Lorsque Sigmund Freud franchit l’enceinte de l’hôpital de la Salpêtrière, à Paris, le 13 octobre 1885, peut-être attend-il beaucoup du stage qu’il doit y effectuer. Il est moins probable qu’il ait imaginé le bouleversement que cette période de quelques mois allait provoquer dans son parcours professionnel et intellectuel. Jusqu’alors, S. Freud avait effectué des études de zoologie, obtenu en 1881 le titre de docteur en médecine et s’intéressait particulièrement à la psychiatrie et à la neurologie, discipline qui en était à ses balbutiements. C’est donc un stage de neurologie qu’il obtint en 1885 chez le professeur Jean Martin Charcot. Spécialiste de l’hystérie – sujet de débats dans les milieux psychiatriques –, il impressionne S. Freud au point que celui-ci, maintenant « initié » au champ des troubles d’origine psychique, s’en fait le porte-parole à Vienne, sans grand succès.

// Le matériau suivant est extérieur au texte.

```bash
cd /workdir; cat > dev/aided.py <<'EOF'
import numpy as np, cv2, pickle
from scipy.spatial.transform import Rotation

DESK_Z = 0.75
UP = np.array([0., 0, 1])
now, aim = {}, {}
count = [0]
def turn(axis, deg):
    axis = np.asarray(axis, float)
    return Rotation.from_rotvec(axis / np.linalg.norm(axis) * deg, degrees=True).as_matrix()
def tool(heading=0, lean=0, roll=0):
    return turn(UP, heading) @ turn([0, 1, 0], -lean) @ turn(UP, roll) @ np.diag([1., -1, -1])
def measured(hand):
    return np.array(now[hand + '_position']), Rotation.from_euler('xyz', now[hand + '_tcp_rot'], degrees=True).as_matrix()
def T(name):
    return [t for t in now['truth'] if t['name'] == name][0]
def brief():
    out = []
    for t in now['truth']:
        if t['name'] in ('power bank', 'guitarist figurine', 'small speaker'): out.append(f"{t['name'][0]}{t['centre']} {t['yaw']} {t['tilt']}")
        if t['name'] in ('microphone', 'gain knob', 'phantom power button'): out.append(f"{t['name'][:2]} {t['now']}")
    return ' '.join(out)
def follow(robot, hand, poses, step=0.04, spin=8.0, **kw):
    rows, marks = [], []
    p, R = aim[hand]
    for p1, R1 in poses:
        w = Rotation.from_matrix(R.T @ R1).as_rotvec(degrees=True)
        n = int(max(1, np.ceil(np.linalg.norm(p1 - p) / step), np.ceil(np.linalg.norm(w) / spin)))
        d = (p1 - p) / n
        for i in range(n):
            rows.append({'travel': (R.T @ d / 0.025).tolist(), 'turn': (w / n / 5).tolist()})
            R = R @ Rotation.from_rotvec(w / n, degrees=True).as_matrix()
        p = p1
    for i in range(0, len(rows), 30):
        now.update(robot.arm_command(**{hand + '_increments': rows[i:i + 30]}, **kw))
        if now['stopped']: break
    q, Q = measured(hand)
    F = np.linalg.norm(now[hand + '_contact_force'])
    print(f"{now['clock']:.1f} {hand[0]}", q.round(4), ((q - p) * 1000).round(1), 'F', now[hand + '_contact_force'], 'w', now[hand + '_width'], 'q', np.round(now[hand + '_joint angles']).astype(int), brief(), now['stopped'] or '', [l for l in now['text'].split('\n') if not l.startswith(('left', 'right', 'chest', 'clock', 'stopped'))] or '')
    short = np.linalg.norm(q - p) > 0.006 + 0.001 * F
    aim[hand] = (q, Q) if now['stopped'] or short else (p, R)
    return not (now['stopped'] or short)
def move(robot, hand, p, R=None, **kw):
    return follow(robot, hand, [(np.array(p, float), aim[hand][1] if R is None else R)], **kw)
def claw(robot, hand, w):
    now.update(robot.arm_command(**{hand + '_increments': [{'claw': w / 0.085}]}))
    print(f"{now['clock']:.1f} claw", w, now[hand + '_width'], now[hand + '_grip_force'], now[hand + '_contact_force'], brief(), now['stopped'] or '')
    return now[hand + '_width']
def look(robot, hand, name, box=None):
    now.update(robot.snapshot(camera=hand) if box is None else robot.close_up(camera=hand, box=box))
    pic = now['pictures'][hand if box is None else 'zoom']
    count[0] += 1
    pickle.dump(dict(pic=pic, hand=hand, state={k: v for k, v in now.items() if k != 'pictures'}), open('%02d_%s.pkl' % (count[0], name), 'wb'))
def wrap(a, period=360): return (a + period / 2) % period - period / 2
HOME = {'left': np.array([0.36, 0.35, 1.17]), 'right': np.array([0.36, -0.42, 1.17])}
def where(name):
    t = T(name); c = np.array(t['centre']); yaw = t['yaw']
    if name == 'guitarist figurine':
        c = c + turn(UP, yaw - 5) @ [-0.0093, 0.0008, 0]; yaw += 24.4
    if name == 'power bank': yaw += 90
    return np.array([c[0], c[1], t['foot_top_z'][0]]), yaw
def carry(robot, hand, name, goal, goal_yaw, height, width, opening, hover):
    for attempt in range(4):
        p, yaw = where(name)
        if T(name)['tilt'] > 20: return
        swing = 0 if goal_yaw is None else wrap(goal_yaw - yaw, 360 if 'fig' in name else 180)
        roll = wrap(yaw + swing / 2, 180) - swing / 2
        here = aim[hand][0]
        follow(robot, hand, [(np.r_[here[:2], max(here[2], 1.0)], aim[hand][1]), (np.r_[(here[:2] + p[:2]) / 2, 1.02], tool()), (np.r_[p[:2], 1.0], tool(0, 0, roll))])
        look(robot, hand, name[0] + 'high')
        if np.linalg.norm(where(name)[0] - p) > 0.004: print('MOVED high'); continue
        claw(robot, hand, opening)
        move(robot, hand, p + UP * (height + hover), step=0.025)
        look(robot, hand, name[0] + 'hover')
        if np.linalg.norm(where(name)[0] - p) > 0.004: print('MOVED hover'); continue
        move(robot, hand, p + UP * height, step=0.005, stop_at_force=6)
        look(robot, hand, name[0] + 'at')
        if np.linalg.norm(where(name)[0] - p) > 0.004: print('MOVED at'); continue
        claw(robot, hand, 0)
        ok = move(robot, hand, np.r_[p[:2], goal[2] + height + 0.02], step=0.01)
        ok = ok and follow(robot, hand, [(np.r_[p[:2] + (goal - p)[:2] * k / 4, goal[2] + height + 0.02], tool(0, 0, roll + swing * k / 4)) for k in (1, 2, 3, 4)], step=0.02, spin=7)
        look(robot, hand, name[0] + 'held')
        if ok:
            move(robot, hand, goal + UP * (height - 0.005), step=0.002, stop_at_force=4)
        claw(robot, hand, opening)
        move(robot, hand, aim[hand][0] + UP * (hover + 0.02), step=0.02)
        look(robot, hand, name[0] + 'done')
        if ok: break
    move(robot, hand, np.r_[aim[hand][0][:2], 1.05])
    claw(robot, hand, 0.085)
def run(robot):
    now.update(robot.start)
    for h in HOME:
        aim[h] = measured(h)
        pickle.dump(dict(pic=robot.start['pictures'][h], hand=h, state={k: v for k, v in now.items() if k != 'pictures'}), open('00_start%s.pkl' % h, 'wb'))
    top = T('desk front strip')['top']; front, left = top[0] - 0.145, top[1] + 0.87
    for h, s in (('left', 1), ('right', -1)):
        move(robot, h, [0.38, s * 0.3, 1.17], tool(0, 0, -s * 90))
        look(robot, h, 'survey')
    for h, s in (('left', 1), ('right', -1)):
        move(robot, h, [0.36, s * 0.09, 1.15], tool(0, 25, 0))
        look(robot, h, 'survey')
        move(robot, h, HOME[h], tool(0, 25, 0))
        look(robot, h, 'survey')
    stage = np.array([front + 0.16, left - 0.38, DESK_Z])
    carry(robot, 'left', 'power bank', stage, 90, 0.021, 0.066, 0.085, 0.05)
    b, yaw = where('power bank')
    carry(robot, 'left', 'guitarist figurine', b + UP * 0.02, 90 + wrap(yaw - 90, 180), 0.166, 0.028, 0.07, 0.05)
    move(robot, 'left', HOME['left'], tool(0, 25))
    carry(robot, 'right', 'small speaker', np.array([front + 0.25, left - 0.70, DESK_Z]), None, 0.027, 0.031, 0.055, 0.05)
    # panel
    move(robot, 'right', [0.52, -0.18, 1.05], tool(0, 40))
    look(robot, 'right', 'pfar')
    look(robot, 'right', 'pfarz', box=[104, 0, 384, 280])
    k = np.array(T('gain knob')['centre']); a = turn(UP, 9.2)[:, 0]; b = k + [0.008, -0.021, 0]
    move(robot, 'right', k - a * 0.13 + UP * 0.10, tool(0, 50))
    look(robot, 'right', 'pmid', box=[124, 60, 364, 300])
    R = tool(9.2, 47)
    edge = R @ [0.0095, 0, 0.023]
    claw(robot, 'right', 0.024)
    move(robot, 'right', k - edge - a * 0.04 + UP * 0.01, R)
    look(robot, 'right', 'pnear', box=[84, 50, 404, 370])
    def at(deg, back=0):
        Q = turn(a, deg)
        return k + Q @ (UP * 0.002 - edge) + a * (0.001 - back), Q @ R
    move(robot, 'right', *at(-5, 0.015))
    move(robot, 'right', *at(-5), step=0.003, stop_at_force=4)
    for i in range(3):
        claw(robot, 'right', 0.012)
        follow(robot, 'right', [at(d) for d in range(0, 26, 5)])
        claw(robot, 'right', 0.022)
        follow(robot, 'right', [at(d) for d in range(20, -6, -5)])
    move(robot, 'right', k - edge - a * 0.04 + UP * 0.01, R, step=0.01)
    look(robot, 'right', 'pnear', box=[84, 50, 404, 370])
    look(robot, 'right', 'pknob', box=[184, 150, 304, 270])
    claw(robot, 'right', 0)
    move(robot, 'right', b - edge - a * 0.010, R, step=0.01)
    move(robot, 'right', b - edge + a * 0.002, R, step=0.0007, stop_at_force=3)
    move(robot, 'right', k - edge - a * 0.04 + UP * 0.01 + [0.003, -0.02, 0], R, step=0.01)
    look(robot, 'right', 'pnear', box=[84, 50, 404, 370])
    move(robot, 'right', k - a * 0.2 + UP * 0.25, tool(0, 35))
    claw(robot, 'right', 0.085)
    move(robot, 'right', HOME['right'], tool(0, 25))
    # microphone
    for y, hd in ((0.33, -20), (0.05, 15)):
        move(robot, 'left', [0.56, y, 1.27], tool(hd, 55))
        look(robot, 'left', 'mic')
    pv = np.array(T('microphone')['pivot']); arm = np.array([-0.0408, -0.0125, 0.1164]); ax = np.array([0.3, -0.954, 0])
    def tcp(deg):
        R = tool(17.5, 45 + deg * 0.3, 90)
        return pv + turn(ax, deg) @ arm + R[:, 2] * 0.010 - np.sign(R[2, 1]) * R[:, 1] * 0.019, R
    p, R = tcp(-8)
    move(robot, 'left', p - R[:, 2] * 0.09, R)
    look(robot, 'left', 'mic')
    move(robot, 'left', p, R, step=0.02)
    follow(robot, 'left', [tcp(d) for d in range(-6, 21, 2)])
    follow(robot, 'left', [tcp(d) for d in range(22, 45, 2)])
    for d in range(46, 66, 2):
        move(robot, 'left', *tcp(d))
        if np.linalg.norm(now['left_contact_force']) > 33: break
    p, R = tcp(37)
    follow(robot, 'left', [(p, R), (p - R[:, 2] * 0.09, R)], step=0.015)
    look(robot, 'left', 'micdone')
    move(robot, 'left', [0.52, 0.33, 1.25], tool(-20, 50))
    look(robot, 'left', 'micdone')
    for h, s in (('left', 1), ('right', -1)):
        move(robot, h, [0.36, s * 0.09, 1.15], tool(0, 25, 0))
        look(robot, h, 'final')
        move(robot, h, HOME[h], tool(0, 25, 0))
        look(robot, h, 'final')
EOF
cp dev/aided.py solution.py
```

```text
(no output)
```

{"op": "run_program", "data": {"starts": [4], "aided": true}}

Son nouvel intérêt s’accroît lors d’un autre stage effectué à Nancy. À cette occasion, il commence à douter de l’efficacité de la suggestion hypnotique et décide d’appliquer avec les patientes hystériques une autre méthode thérapeutique, mise au point par son ami Josef Breuer et sa patiente Anna O. Il s’agit de la « cure par la parole », destinée à vaincre les « résistances » du malade pour permettre aux souvenirs refoulés de revenir à la conscience grâce à une association libre des idées. Débute alors une période de grande réflexion théorique – enrichie par les observations cliniques de ses patients – que S. Freud partage avec Wilhelm Fliess, otorhinolaryngologiste et témoin de la première heure.
L’inventeur de la psychanalyse
En 1896, le mot « psycho-analyse » est employé pour la première fois par S. Freud, au départ pour désigner une technique thérapeutique, mais qui va bientôt englober la théorie du psychisme qu’il est en train d’élaborer. Chez S. Freud coexistent en fait trois sources principales d’inspiration : les observations de patients ; les influences théoriques de l’époque, marquées par une nouvelle idée, celle de l’existence d’un « inconscient » (sous des acceptions diverses, selon qu’elles proviennent de philosophes, de psychologues ou de psychiatres) ; enfin de son auto-analyse, que S. Freud entreprend à la mort de son père en 1896.